La corrupción afecta al cuerpo y al alma. Hay cuerpos corruptos y almas corruptas. Al mentarla, uno no se refiere únicamente al desagradable estado de un cuerpo putrefacto, sino también a la degeneración y descomposición del alma. Sí, ya sé que resulta repugnante, e incluso de mal gusto, hablar de este feo estado del cuerpo, pero también ‒y quizá con mayor razón‒ debiera resultar tan repulsivo o más hablar u oír hablar de almas corruptas.
Hoy, el tema de la corrupción corre de boca en boca. Claro que estas conversaciones no se refieren a la corrupción del cuerpo ‒que, en general, se evitan por temor y pudor‒, sino que aluden a la corrupción del alma.
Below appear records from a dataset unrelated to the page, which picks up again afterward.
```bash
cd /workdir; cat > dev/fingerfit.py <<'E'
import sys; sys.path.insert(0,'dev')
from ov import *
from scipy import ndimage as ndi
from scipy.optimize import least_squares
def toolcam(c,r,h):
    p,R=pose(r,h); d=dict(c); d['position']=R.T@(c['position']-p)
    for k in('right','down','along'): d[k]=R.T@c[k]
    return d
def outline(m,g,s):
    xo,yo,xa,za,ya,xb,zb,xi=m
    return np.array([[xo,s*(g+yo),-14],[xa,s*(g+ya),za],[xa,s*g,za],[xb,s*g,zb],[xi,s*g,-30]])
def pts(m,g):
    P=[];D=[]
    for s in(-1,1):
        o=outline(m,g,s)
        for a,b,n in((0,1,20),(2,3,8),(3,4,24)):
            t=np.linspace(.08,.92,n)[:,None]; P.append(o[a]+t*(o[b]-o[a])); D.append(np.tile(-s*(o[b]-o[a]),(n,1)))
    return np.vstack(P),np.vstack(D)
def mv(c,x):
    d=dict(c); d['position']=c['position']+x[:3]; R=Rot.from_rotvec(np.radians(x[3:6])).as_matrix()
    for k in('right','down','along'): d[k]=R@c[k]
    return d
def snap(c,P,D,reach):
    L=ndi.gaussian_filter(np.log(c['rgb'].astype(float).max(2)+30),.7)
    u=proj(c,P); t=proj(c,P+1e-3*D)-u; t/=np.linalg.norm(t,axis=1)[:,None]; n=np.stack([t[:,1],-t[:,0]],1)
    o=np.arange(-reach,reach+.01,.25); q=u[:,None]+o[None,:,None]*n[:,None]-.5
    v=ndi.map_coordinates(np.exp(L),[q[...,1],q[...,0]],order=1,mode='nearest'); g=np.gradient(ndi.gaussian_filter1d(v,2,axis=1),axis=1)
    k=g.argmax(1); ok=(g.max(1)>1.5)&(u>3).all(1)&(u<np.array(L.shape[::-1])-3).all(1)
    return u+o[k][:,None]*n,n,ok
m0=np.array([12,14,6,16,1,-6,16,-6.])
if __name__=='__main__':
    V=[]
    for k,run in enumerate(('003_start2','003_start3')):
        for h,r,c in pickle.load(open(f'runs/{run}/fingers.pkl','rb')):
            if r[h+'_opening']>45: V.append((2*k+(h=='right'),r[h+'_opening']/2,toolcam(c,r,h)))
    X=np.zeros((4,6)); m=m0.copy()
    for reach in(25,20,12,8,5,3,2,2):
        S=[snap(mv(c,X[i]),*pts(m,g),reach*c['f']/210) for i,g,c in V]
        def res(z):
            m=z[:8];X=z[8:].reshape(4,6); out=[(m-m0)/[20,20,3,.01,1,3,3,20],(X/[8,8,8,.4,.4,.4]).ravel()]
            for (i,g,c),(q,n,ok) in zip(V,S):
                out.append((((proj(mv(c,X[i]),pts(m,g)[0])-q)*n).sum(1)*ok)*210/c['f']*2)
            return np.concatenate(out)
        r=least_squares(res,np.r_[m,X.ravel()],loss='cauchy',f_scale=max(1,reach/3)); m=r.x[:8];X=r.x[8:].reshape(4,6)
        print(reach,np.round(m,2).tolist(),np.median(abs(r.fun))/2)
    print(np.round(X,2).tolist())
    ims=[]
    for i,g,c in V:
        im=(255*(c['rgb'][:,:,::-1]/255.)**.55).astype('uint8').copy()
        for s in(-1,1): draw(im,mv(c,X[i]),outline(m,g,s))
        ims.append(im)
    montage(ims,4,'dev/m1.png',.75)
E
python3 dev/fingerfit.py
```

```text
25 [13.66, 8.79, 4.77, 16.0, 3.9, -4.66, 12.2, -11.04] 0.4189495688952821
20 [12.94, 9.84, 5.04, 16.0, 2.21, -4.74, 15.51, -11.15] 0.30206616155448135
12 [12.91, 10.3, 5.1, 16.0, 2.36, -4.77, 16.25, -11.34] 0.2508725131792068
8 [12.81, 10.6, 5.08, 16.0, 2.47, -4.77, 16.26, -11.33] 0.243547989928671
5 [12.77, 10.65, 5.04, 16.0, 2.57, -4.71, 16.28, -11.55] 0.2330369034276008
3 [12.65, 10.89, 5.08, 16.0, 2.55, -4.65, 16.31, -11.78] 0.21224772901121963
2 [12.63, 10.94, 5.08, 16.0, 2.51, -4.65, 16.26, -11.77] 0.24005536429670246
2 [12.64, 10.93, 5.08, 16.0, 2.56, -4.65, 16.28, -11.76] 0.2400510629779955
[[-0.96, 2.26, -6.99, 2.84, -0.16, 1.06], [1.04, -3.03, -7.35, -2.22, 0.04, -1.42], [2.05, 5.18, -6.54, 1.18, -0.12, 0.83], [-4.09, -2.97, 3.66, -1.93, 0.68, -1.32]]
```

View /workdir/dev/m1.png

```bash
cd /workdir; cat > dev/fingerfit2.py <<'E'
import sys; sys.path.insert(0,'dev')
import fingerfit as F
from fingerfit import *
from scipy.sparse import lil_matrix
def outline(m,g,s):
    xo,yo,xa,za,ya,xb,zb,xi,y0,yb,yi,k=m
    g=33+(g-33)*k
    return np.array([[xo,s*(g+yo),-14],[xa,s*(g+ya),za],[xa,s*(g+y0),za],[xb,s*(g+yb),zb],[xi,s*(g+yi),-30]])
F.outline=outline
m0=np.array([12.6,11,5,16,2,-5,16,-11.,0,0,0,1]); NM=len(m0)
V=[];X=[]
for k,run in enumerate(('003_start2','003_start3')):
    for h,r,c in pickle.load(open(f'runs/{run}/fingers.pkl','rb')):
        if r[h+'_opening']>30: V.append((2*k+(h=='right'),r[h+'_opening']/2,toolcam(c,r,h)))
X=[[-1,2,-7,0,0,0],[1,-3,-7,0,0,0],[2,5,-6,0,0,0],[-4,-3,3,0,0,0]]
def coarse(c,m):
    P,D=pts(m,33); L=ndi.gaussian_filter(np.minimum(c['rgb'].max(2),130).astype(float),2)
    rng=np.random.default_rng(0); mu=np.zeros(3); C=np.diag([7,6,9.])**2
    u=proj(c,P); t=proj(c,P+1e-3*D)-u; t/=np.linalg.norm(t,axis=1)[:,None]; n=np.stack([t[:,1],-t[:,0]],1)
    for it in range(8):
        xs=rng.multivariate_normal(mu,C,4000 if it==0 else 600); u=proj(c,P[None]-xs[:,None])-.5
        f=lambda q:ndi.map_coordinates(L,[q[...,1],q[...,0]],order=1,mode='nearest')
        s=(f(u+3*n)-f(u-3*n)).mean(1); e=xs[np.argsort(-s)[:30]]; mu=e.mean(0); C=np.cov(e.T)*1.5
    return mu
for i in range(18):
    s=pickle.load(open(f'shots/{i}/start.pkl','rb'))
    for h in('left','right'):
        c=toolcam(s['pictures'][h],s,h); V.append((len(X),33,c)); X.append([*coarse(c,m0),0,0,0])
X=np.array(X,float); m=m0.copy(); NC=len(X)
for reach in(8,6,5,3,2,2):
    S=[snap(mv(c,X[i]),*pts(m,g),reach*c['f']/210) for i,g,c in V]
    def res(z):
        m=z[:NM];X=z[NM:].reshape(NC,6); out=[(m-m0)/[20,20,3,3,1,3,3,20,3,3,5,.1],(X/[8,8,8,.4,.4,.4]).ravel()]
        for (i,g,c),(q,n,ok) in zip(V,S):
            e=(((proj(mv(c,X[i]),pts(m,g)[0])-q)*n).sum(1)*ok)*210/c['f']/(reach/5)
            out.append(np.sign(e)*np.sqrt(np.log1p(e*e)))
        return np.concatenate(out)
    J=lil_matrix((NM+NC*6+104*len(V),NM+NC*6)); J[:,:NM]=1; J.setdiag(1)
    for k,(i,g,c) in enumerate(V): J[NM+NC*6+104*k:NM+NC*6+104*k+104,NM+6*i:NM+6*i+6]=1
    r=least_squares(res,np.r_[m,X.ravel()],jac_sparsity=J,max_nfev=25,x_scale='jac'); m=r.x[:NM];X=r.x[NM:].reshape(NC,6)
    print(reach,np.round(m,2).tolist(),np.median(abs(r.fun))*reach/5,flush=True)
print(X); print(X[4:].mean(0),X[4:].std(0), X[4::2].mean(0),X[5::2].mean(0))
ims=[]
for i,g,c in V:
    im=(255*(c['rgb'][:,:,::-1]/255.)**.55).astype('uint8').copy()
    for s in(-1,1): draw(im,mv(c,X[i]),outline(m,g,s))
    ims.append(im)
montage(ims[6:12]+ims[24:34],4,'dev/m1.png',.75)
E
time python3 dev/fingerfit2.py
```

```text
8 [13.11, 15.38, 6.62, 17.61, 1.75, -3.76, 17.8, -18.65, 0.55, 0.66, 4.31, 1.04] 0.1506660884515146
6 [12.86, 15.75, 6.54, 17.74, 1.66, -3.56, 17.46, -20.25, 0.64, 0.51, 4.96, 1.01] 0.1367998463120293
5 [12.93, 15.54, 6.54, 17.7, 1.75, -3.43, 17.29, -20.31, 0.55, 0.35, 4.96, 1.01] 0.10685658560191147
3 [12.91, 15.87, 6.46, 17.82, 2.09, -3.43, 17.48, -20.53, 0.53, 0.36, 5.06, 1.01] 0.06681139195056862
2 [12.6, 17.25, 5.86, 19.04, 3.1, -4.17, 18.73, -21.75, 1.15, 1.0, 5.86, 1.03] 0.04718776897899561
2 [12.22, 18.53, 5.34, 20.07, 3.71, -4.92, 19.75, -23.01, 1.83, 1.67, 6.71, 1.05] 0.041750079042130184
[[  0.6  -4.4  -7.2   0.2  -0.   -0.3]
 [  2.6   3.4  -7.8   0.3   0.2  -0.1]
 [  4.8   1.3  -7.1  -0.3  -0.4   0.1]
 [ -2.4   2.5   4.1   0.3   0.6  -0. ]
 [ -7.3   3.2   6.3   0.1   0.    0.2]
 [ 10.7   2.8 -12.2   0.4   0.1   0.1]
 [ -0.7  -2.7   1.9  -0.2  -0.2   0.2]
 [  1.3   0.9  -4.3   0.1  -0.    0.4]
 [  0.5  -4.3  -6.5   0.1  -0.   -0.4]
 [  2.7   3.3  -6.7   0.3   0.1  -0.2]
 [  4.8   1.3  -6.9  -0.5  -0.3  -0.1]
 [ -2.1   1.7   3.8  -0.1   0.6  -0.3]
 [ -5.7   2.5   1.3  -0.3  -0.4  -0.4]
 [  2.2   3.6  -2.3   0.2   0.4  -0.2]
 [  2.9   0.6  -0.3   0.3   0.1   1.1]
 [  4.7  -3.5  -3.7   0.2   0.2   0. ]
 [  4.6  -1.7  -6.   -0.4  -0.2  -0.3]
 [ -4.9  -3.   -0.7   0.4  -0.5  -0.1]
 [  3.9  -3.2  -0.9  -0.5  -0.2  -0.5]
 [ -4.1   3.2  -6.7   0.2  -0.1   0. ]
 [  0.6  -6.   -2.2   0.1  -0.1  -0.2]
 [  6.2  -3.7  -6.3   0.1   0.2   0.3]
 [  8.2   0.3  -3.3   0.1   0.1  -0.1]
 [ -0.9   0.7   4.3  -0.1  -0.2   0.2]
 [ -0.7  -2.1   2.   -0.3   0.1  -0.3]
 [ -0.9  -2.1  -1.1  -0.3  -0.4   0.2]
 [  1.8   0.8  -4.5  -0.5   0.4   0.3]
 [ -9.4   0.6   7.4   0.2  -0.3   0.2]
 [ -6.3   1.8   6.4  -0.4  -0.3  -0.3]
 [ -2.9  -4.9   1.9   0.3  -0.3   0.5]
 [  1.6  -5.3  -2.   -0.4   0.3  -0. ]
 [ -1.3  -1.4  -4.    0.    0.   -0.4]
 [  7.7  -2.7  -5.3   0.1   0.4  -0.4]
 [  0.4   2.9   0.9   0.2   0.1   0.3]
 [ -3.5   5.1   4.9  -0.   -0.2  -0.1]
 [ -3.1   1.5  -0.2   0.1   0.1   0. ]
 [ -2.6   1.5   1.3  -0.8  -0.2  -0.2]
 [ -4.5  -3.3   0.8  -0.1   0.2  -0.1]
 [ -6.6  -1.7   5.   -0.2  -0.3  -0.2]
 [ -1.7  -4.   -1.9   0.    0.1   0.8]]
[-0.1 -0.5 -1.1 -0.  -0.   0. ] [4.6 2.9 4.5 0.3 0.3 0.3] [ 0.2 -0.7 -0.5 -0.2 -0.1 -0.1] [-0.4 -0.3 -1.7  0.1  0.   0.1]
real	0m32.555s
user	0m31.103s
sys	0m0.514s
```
Si traigo este tema a colación, no es porque esté de moda. Si ese fuera el motivo, pecaría rotundamente de estúpida frivolidad. Escribo de ella porque ‒a juicio del Papa Juan Pablo II y de tantas otras gentes de a pie‒ es una "lacra" que nos hace daño a todos, aunque, como siempre ocurre, a unos más que a otros.
Como remota aproximación a qué sea la corrupción, recurro al "Diccionario ideológico de la lengua española". La describe como "alterar la forma de alguna cosa. Echar a perder, pudrir". O también: "Sobornar. Pervertir, estragar, viciar, impurificar. Molestar, fastidiar. Oler mal, heder". La corrupción a la que me refiero es verdaderamente una grave alteración del vivo y sano tejido social, hasta el punto que lo mata y descompone, lo echa a perder, se pudre y, lógicamente, es natural, huele mal. Hay gentes bienintencionadas ‒también las hay de las otras‒ que tienen un fino olfato para descubrirlas. La corrupción es una grave enfermedad de las almas injustas, desaprensivas, codiciosas, tramposas, que buscan la "ventajita" en desventaja de otros que, casi siempre suelen ser los perdedores de siempre, los más pobres.
Juan Pablo II, decía de la corrupción: "Se trata de una situación que favorece la impunidad y el enriquecimiento ilícito, la falta de confianza con respecto a las instituciones públicas, sobre todo en la administración de la justicia y en la inversión pública, no siempre clara, igual y eficaz para todos. [...] La lacra de la corrupción ha de ser denunciada y combatida con valentía por quienes detentan la autoridad y con la colaboración generosa de todos los ciudadanos, sostenidos por una fuerte conciencia moral. Los adecuados organismos del control y la trasparencia de las transacciones económicas previenen ulteriormente y evitan en muchos casos que se extienda la corrupción, cuyas consecuencias nefastas recaen principalmente sobre los más pobres y desvalidos. Son, además, los pobres los primeros en sufrir los retrasos, la ineficiencia, la ausencia de una defensa adecuada y las carencias estructurales, cuando la administración de la justicia es corrupta".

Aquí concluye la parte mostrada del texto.